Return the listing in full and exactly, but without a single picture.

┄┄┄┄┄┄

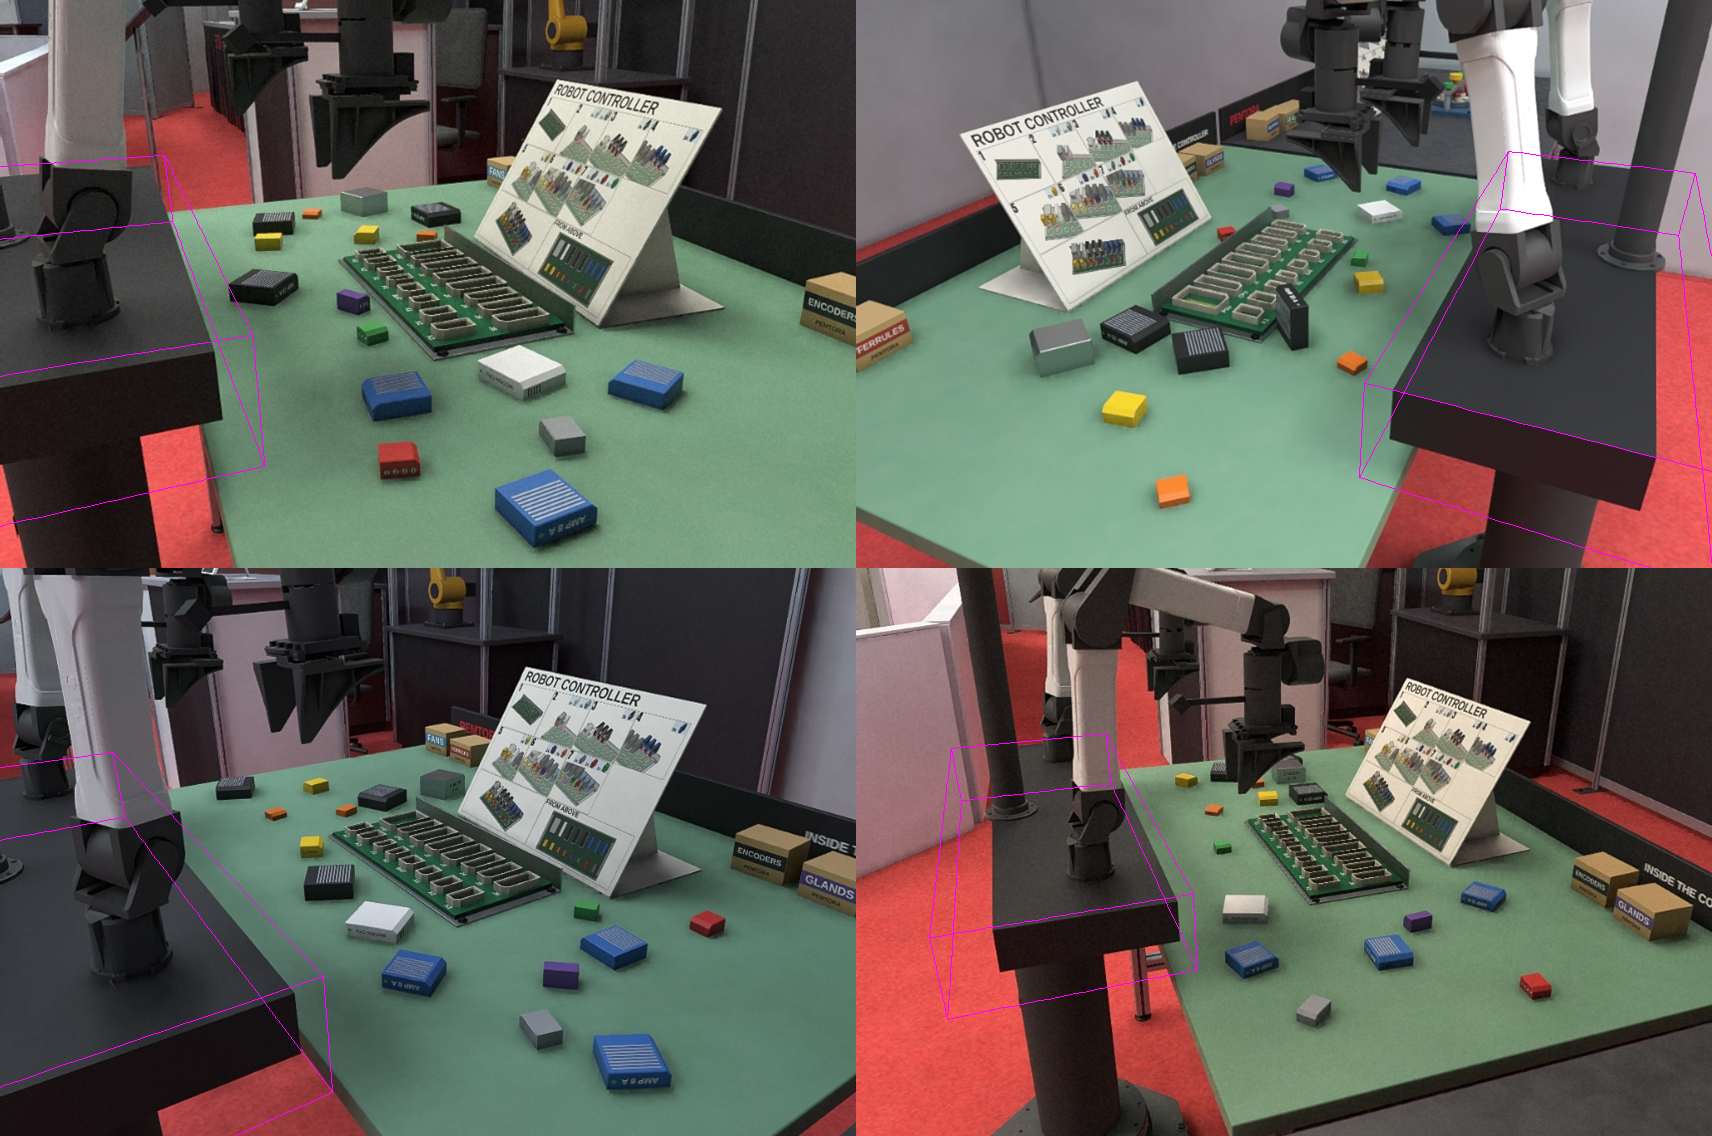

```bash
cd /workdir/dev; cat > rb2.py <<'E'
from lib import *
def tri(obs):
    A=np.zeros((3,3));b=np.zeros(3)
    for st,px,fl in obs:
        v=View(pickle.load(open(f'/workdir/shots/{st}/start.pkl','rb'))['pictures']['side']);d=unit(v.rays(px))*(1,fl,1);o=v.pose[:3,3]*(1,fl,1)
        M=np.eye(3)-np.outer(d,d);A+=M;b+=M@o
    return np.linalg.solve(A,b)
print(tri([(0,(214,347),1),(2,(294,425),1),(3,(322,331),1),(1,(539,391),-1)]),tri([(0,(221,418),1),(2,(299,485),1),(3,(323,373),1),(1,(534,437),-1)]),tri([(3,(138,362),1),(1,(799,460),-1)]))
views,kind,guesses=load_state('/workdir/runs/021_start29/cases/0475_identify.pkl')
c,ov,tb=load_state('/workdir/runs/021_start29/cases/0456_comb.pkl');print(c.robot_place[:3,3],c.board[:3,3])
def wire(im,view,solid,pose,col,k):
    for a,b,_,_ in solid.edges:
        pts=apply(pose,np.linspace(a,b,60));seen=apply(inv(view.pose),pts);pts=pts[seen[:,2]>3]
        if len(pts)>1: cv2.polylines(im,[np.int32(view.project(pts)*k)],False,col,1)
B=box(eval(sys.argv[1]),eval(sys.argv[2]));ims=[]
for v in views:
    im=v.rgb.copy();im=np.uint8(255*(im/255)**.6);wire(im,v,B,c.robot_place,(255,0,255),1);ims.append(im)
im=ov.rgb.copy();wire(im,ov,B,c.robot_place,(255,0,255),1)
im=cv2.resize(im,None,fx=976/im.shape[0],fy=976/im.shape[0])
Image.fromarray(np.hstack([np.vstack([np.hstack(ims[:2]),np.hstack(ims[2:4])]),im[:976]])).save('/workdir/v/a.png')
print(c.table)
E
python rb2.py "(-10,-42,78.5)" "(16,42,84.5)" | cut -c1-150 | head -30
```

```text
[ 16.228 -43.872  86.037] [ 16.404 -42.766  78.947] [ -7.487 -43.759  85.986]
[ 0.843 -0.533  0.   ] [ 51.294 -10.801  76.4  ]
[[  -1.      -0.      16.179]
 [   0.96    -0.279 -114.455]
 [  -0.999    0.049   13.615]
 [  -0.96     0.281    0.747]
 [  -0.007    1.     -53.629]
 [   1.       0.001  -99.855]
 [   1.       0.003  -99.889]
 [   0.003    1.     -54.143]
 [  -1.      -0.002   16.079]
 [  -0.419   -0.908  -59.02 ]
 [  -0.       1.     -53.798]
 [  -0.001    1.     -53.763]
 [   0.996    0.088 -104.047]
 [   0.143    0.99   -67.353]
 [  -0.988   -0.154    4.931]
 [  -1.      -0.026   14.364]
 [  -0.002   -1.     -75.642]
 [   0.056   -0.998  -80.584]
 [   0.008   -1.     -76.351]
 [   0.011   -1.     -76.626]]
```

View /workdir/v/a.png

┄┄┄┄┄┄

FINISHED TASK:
```bash
cd /workdir/dev; cat > rb2.py <<'E'
from lib import *
def tri(obs):
    A=np.zeros((3,3));b=np.zeros(3)
    for st,px,fl in obs:
        v=View(pickle.load(open(f'/workdir/shots/{st}/start.pkl','rb'))['pictures']['side']);d=unit(v.rays(px))*(1,fl,1);o=v.pose[:3,3]*(1,fl,1)
        M=np.eye(3)-np.outer(d,d);A+=M;b+=M@o
    return np.linalg.solve(A,b)
print(tri([(0,(214,347),1),(2,(294,425),1),(3,(322,331),1),(1,(539,391),-1)]),tri([(0,(221,418),1),(2,(299,485),1),(3,(323,373),1),(1,(534,437),-1)]),tri([(3,(138,362),1),(1,(799,460),-1)]))
views,kind,guesses=load_state('/workdir/runs/021_start29/cases/0475_identify.pkl')
c,ov,tb=load_state('/workdir/runs/021_start29/cases/0456_comb.pkl');print(c.robot_place[:3,3],c.board[:3,3])
def wire(im,view,solid,pose,col,k):
    for a,b,_,_ in solid.edges:
        pts=apply(pose,np.linspace(a,b,60));seen=apply(inv(view.pose),pts);pts=pts[seen[:,2]>3]
        if len(pts)>1: cv2.polylines(im,[np.int32(view.project(pts)*k)],False,col,1)
B=box(eval(sys.argv[1]),eval(sys.argv[2]));ims=[]
for v in views:
    im=v.rgb.copy();im=np.uint8(255*(im/255)**.6);wire(im,v,B,c.robot_place,(255,0,255),1);ims.append(im)
im=ov.rgb.copy();wire(im,ov,B,c.robot_place,(255,0,255),1)
im=cv2.resize(im,None,fx=976/im.shape[0],fy=976/im.shape[0])
Image.fromarray(np.hstack([np.vstack([np.hstack(ims[:2]),np.hstack(ims[2:4])]),im[:976]])).save('/workdir/v/a.png')
print(c.table)
E
python rb2.py "(-10,-42,78.5)" "(16,42,84.5)" | cut -c1-150 | head -30
```

```text
[ 16.228 -43.872  86.037] [ 16.404 -42.766  78.947] [ -7.487 -43.759  85.986]
[ 0.843 -0.533  0.   ] [ 51.294 -10.801  76.4  ]
[[  -1.      -0.      16.179]
 [   0.96    -0.279 -114.455]
 [  -0.999    0.049   13.615]
 [  -0.96     0.281    0.747]
 [  -0.007    1.     -53.629]
 [   1.       0.001  -99.855]
 [   1.       0.003  -99.889]
 [   0.003    1.     -54.143]
 [  -1.      -0.002   16.079]
 [  -0.419   -0.908  -59.02 ]
 [  -0.       1.     -53.798]
 [  -0.001    1.     -53.763]
 [   0.996    0.088 -104.047]
 [   0.143    0.99   -67.353]
 [  -0.988   -0.154    4.931]
 [  -1.      -0.026   14.364]
 [  -0.002   -1.     -75.642]
 [   0.056   -0.998  -80.584]
 [   0.008   -1.     -76.351]
 [   0.011   -1.     -76.626]]
```

View /workdir/v/a.png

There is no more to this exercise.